In every photo I’ve seen, Joe Roth wears this whimsical, genuine smile on his face. It’s the kind of broad, generous grin few people can wear naturally.
I’m a 21-year-old college student who was born 15 years after Roth died. I can’t pretend to have known him, but in every description, every account I’ve heard, he’s that quiet, humble leader everyone around him looked up to. He’s the quiet leader everyone around him wanted to emulate. He’s the kind of person who could wear that smile.
It’s that personality — that relentless optimism — that the documentary film “Don’t Quit: The Joe Roth Story” portrays perfectly.
The film, which draws on interviews from more than 40 people, is the most comprehensive chronicle of Roth’s life and legacy to date. It’s also the last chance creators Phil Schaaf and Bob Rider had at getting all the material they needed — several of the people interviewed have passed away since the project began in 2009.
The 85-minute documentary is not a sob story. It’s a celebration of Roth’s life and legacy with the exact kind of sincere, trustworthy tone that comes through in his smile. In that sense, the film portrays the character of Roth himself — always positive and genuine.
But the movie is not a picnic. Let’s face it — Roth dies at the end. But his life is an inspiring story, and the film portrays with appreciation the values Roth exhibited.
In 1975, Roth’s first year on UC Berkeley’s campus, he was seen as the savior of a program that hadn’t reached a Rose Bowl in 27 years — and hasn’t reached one since. As a junior transfer from Grossmont College in San Diego, he lit up the field, leading the Bears to an 8-3 record — just one win shy of that elusive trip to Pasadena, California.
In a game against Washington, Roth threw for 380 yards and four touchdowns. The quote he gave the media after?
“The receivers were open — I just had to throw the ball.”
It’s like this over and over and over again. Roth’s humility isn’t uncommon for athletes, but his was unique in that it never cracked, never showed a glimpse of an inflated ego underneath, especially not during the next season in 1976, when Roth was diagnosed with melanoma — the most serious form of skin cancer — for the second time in his life.
The film chronicles how even his closest friends and teammates had no idea Roth was sick during the 1976 season. Even as his weight dropped and his play sunk with it, the closest people in his life just thought he was going through a funk.

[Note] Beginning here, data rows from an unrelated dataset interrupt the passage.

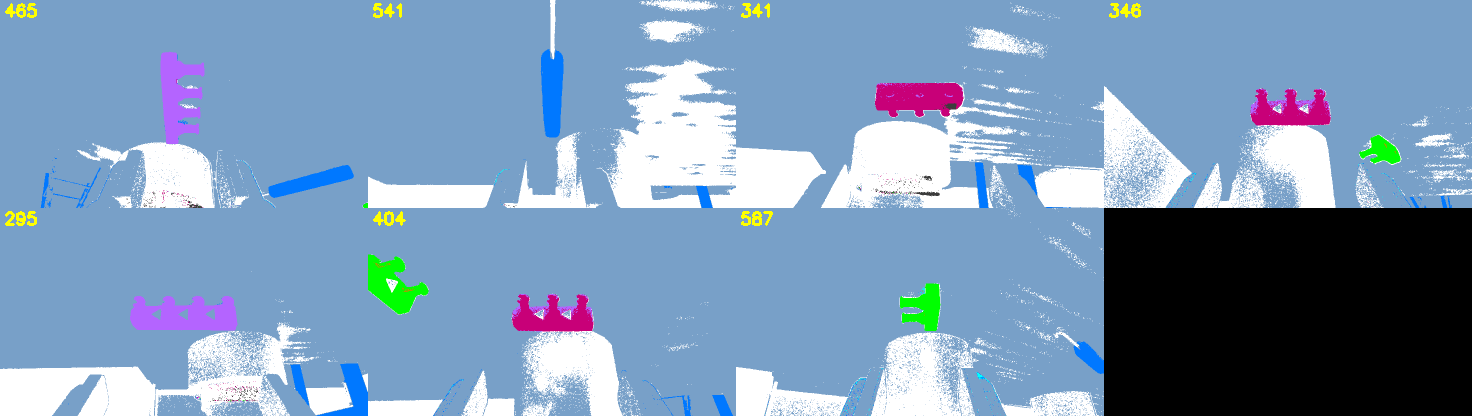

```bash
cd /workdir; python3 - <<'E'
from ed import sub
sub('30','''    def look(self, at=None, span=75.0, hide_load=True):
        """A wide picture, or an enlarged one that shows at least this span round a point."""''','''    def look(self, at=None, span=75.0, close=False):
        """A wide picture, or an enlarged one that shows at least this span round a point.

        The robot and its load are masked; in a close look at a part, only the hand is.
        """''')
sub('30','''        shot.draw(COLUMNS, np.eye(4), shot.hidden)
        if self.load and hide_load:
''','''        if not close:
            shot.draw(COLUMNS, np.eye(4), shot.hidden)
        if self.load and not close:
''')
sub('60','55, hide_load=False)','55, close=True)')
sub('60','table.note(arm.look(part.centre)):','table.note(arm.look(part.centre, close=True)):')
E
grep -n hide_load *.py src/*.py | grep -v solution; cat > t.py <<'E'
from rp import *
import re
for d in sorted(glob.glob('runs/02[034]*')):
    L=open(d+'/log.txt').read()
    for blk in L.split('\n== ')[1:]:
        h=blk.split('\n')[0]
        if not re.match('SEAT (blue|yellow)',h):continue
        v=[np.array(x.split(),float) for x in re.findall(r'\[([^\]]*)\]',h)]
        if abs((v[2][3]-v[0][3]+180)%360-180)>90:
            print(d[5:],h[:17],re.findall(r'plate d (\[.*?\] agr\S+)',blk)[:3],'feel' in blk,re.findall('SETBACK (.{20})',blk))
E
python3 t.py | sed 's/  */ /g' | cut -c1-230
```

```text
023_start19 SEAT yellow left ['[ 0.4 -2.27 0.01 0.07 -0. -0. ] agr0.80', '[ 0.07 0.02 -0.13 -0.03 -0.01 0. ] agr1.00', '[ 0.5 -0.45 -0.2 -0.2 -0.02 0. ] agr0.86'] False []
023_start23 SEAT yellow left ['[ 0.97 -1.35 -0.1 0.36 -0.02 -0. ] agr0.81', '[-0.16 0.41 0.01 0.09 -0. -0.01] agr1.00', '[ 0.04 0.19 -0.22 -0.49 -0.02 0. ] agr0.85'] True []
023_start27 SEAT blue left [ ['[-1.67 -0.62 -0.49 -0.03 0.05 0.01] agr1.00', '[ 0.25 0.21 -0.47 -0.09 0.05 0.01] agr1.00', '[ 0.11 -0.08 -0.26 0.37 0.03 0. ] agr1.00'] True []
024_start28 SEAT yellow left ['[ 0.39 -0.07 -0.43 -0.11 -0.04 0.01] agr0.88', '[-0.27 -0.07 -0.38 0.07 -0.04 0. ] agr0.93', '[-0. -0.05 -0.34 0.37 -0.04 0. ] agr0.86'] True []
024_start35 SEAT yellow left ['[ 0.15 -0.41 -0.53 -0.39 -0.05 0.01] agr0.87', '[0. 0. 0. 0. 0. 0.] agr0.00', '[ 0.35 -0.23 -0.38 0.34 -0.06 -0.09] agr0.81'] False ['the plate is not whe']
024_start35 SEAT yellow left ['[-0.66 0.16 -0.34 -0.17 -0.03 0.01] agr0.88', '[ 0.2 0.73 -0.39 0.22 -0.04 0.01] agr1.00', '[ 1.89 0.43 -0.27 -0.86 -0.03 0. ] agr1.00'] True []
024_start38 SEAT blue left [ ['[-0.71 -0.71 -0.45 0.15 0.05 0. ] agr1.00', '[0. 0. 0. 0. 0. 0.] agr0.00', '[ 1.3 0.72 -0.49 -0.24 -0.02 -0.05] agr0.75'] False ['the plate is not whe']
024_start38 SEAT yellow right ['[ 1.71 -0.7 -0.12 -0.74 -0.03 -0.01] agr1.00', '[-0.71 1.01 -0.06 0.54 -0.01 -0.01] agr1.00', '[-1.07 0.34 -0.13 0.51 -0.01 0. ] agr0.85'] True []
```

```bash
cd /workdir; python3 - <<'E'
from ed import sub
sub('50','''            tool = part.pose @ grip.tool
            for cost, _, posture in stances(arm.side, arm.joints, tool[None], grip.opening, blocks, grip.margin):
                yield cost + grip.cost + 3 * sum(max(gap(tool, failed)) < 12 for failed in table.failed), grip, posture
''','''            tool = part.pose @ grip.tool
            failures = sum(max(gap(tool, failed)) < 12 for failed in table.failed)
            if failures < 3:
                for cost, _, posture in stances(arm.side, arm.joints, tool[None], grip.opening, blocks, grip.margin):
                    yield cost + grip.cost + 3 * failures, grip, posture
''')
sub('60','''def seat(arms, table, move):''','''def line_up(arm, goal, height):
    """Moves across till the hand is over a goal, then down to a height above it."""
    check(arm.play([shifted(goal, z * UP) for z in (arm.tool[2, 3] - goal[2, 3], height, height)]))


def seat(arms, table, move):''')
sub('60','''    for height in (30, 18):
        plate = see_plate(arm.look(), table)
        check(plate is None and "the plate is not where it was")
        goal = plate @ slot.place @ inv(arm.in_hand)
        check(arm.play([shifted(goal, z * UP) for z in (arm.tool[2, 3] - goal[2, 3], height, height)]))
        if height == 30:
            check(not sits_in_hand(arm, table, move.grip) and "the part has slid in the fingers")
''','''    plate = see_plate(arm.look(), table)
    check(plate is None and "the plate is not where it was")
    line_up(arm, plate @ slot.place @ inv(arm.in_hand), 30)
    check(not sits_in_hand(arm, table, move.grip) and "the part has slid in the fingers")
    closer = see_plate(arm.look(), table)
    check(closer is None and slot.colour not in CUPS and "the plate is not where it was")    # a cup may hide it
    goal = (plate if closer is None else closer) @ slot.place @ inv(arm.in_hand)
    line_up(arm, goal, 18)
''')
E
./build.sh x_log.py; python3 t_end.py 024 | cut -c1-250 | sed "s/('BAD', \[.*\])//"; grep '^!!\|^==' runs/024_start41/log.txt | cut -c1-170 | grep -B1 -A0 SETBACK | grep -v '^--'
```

And that’s exactly what Roth wanted. He never wanted to be anything other than himself, which was a football player. Even after Roth’s cancer became public in January 1977, he remained committed to remaining the same person he had always been.
“Dying is not so tough,” Roth is quoted as saying. “For the last three years, I’ve lived with the realization that the next day might be my last. I’m lucky to be here as long as I was, so don’t feel any pity. A lot of people younger than me and older than me have to face up to this sort of thing. I’m nothing special. I’m Joe Roth, a student and a football player.”
Roth threw his last collegiate pass five and a half weeks before he died Feb. 19, 1977. His number — 12, after Joe Namath — is still the only number retired by the Cal football program.
This year, Joe Roth’s legacy carries a little extra weight.
Cal — as in the football team, the campus, the community, everyone — is still less than a year out from the passing of Ted Agu in February. Agu, like Roth, carried that same sort of carefree smile with him. He also inspired his teammates and everyone around him.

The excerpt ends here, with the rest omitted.